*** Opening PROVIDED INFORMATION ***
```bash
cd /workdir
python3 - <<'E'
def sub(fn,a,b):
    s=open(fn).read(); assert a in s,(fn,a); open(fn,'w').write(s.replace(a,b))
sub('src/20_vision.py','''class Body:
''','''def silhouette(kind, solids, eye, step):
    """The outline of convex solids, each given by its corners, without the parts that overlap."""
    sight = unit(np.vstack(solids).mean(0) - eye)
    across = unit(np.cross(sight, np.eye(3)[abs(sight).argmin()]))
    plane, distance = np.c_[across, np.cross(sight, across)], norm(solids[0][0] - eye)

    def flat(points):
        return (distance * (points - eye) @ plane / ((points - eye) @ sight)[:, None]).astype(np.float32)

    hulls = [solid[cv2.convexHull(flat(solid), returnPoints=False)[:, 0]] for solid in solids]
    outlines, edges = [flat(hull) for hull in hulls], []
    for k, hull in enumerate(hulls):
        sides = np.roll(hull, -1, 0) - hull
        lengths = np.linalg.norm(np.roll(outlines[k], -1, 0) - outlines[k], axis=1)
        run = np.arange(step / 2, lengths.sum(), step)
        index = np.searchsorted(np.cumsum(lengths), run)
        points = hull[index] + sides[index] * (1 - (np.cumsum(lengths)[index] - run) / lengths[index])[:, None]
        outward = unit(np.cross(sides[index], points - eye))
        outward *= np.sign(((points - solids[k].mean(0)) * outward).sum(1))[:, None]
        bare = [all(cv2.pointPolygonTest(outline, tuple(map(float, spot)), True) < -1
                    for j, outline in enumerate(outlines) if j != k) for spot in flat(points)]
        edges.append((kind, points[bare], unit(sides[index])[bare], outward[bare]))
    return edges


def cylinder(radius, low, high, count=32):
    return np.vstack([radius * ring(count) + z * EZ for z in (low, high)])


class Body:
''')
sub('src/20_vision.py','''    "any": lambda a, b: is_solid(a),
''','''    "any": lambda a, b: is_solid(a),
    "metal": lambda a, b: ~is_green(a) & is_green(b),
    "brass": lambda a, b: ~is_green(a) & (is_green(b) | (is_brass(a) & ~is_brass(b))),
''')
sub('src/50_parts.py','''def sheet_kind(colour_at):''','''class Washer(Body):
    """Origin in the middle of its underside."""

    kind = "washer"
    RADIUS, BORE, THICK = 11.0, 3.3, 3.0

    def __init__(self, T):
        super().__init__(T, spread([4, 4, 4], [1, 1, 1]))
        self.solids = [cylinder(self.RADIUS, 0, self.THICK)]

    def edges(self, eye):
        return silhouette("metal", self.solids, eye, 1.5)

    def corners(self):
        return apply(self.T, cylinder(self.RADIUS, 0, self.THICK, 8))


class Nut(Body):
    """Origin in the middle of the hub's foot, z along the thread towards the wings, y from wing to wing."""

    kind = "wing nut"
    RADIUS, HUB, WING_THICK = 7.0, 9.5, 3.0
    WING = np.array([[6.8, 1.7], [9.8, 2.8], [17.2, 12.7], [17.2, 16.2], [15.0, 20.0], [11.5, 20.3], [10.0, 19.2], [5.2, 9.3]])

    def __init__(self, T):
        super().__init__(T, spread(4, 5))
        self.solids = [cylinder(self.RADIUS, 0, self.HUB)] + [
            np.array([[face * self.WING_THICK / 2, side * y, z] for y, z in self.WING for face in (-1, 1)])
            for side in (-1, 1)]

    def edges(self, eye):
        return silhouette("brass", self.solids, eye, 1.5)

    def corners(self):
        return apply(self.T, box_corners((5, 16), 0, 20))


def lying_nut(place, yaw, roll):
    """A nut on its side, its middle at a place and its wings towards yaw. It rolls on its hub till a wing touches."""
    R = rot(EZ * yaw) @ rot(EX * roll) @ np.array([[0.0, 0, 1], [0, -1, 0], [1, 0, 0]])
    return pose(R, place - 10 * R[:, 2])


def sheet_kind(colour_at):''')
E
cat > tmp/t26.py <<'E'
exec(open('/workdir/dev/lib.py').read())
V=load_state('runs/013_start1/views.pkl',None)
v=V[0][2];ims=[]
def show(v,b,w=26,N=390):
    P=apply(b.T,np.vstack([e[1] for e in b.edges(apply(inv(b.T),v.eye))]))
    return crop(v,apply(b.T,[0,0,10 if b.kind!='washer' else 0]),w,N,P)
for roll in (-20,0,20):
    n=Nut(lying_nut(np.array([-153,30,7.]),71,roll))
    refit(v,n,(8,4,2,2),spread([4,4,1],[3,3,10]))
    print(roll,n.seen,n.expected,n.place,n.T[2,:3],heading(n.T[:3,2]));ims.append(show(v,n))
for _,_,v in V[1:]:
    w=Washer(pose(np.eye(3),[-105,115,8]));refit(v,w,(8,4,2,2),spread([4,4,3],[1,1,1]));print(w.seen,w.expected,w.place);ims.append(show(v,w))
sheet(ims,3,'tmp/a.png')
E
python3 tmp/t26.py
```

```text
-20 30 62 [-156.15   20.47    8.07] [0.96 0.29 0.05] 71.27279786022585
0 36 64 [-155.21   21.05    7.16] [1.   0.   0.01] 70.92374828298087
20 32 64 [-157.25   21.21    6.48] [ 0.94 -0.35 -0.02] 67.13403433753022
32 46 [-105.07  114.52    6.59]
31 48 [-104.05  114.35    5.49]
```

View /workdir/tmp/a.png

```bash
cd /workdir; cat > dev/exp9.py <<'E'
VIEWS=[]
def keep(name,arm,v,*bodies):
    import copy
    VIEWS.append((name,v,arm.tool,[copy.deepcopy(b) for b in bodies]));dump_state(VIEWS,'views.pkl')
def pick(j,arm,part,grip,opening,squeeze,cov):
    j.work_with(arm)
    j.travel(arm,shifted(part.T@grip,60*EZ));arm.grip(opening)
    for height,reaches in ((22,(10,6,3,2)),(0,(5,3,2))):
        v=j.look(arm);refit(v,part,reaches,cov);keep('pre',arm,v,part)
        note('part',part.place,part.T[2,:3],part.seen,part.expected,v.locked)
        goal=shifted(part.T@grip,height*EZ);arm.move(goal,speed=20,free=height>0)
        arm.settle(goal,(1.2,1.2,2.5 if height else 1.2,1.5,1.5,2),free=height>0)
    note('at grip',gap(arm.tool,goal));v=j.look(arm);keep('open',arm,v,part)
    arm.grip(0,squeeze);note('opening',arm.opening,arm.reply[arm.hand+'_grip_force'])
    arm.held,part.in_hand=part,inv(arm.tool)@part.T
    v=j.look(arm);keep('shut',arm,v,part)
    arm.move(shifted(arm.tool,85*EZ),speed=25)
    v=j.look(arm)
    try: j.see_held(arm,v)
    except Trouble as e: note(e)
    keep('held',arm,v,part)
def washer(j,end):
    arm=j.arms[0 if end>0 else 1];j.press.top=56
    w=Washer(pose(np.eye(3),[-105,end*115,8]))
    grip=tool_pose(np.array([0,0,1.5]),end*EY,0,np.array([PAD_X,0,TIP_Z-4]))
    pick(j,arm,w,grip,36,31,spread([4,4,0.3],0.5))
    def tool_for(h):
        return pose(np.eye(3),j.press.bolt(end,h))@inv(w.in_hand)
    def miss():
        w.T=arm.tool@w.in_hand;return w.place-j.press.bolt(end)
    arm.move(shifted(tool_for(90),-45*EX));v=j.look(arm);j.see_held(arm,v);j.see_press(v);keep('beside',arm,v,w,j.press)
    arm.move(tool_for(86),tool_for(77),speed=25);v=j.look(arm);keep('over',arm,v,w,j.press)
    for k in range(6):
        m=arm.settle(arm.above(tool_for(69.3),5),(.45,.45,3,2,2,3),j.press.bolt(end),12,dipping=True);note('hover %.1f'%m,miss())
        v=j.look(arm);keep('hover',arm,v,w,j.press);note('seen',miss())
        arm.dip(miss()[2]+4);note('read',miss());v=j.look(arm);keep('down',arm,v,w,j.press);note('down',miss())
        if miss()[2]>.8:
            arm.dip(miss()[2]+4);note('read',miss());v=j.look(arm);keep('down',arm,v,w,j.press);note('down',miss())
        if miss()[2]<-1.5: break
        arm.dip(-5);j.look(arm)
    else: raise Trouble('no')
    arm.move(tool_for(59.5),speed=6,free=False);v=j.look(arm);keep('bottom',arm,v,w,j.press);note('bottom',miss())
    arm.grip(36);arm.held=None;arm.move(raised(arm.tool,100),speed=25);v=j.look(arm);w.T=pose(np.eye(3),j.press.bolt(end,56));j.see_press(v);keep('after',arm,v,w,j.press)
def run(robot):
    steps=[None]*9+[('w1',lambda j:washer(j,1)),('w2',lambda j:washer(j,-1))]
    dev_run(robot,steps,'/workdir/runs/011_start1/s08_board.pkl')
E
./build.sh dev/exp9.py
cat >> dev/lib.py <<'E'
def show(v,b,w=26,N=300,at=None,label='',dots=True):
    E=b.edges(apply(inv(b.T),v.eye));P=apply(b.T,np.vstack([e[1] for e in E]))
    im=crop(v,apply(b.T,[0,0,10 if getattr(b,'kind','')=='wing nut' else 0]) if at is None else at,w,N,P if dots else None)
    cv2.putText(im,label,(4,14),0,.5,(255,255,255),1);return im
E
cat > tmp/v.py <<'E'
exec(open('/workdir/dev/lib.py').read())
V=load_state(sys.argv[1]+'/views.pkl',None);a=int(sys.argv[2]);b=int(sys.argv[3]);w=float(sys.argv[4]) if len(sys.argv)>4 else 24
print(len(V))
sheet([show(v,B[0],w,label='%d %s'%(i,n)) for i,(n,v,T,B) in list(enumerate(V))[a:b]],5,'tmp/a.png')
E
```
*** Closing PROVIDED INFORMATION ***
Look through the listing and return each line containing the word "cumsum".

        index = np.searchsorted(np.cumsum(lengths), run)
        points = hull[index] + sides[index] * (1 - (np.cumsum(lengths)[index] - run) / lengths[index])[:, None]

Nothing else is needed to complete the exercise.